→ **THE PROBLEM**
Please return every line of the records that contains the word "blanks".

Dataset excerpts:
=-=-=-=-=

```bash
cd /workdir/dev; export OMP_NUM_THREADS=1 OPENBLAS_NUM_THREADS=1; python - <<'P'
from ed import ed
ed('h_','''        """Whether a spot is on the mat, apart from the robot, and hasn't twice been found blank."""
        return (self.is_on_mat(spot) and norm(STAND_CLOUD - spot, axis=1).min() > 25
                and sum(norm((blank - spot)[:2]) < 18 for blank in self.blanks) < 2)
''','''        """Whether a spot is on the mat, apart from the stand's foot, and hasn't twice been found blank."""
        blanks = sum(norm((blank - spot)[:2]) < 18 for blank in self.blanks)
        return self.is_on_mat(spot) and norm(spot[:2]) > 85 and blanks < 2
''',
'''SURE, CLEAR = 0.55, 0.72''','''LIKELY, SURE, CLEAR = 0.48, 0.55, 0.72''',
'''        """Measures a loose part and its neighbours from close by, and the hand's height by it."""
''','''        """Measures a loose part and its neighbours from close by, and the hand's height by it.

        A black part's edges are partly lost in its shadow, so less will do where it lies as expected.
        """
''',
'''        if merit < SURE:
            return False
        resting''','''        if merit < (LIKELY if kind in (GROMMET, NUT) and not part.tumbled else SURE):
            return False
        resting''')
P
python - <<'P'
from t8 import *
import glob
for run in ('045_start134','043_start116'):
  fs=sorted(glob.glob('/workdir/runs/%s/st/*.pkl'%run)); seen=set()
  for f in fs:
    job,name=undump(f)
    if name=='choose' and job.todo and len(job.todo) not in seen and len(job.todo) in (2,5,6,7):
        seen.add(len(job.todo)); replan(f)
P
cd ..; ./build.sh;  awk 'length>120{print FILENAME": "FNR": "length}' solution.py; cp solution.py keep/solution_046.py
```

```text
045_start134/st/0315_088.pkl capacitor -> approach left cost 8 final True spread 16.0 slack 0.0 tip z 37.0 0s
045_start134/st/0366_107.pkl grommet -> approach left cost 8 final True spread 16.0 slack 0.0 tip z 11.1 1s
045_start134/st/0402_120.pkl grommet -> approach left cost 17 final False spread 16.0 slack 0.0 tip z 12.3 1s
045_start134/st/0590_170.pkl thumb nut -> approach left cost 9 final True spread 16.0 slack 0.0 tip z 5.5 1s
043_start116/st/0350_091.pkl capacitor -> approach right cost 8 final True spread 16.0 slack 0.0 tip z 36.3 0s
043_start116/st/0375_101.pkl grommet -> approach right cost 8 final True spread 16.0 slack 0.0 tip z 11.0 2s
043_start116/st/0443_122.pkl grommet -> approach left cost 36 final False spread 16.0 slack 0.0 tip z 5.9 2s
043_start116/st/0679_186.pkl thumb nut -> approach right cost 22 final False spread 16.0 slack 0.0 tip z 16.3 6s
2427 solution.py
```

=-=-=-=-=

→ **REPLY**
                and sum(norm((blank - spot)[:2]) < 18 for blank in self.blanks) < 2)
        blanks = sum(norm((blank - spot)[:2]) < 18 for blank in self.blanks)
        return self.is_on_mat(spot) and norm(spot[:2]) > 85 and blanks < 2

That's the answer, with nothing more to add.